Le jeudi 1er avril 2021

Dieu n’est pour rien dans la souffrance humaine, Damien. Et Il ne se délecte pas de notre souffrance physique, psychique et autre quand l’insupportable est quotidien et sans issue. Forcer quelqu’un à agoniser perpétuellement pendant des années, faire de l’acharnement thérapeutique sur quelqu’un qui a clairement manifesté son opposition à être prolongé artificiellement, c’est un crime. C’est d’une violence sans nom.

Chacun de nous a une résistance plus ou moins grande face à la douleur, à la souffrance quelle qu’elle soit. Quand l’insupportable est permanent, je ne crois pas que Dieu s’offusque de ce que la personne souhaite en terminer là pour l’expérience terrestre.

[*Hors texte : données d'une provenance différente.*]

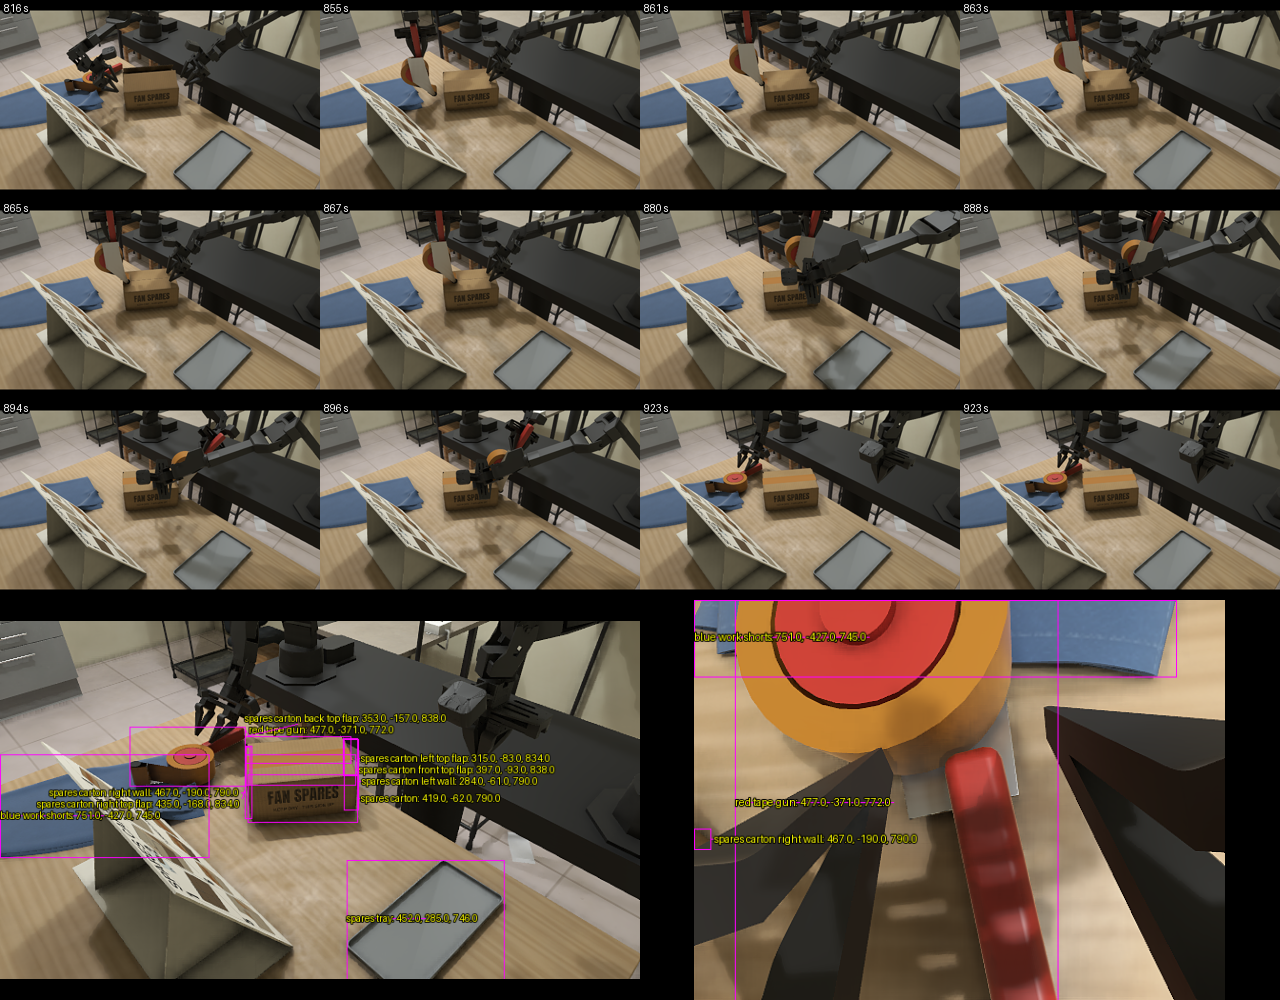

Il sait que la personne est allée au bout de ce qu’elle pouvait endurer. Dieu est Amour Infini donc accueillera sa décision avec affection, quelle que soit celle-ci. Dieu ne juge pas. Et Jésus nous a donné un message d’Amour pour que nous puissions parvenir à une certaine émancipation vis à vis de diktats, de violences, d’abus. Dépasser les conventions sociales, nous affirmer dans notre unicité et notre différence aussi. Pour pouvoir donner notre pleine mesure aussi bien à nous-mêmes qu’aux autres et à notre environnement. Donc d’une certaine façon, nous naissons à nous-même par un éveil de conscience, un éveil spirituel aussi. Qui prend son temps et qui est différent suivant les gens. Ce n’est pas parce que quelqu’un décide de lui-même de partir de l’autre côté, que son existence terrestre n’a pas eu de sens et d’utilité et qu’il n’a pas donné sa pleine mesure d’amour tant qu’il a pu le faire. Il en va de même pour chaque être vivant. Et ça ne veut pas dire que Jésus ne nous a pas sauvés. Bien au contraire. Il nous a donné les codes pour nous accomplir à nous-mêmes et avec les autres durant notre passage sur terre, d’évoluer, de grandir dans tous les sens du terme et de nous offrir les uns aux autres ce que nous avons compris du parcours terrestre. C’est un immense cadeau. Même les anges n’ont pas eu droit à ça.

Et Jésus, Dieu nous laisse toujours la liberté de choisir ce qui est bon pour nous. Pour que cela vienne de nous et pas que cela soit quelque chose d’imposé par la force. Sinon, où serait l’Amour ? Cette liberté de choix, d’accomplissement fait partie de l’Amour Inconditionnel divin. Même si c’est difficile à accepter. Souvent nous considérons Dieu avec nos repères, nos codes humains. Mais Jésus nous l’a bien dit que Dieu voit les choses et les êtres très différemment des humains.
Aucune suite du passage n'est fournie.